By 0919 GMT, the pan-European STOXX 600 index was down 1.1% after gaining for two straight sessions and recouping a small portion of the almost 4 trillion the pandemic has knocked off share values since mid-February.

Italian and Spanish bourses fell between 0.7% and 1.5% as the number of fatalities from COVID19 in Italy topped 7,500, while those in Spain rose beyond 3,400, exceeding the total death toll in China. As new cases show little signs of peaking, Europe’s disease control agency said every country in the bloc was forecast to run out of intensive care beds by mid-April.

The benchmark European index has lost more than a quarter of its value since hitting a record high last month in one of the sharpest selloffs on record, and analysts expect more wild swings as nationwide lockdowns bring business activity to a grinding halt.

German shares fell 1.5% as a survey showed consumer morale in Europe’s biggest economy tumbled to its lowest level since 2009. Tuesday and Wednesday’s sessions had added up to the market’s biggest twoday gain since the 2008 crash.

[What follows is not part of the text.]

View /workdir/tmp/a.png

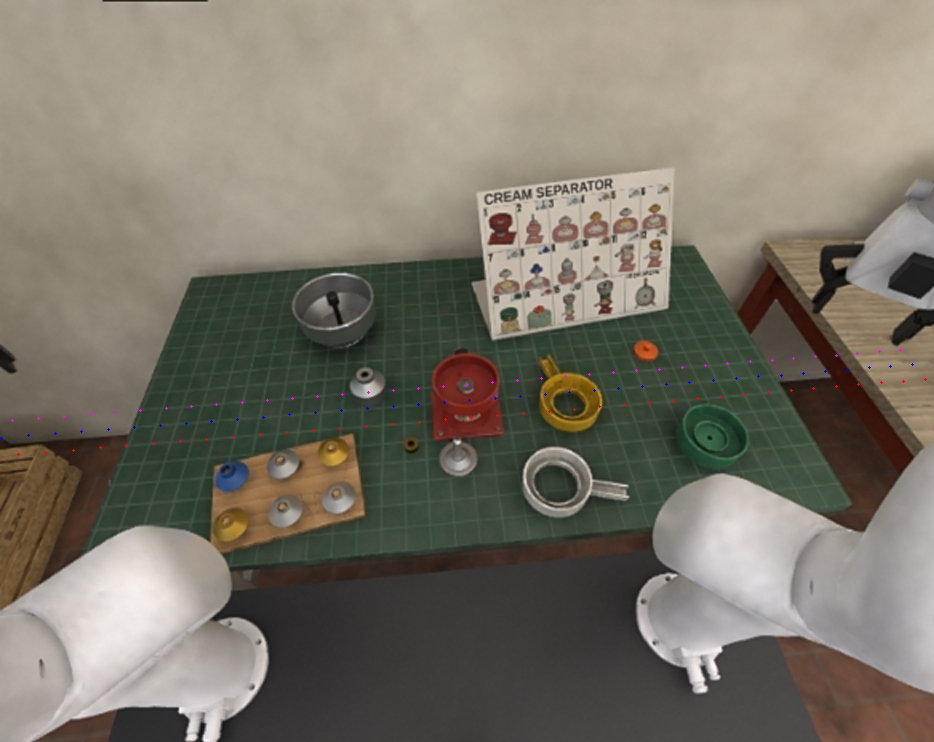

Other global stock markets were in similar shape as investors braced for an expected surge in U.S. jobless claims data later in the day, with estimates ranging from 250,000 to a whopping 4 million.

Energy stocks were among the biggest decliners on the day, tracking a fall in oil prices. The sector has been among the hardest hit this month as travel restrictio­ns and a Russia-Saudi Arabia price war hit oil demand.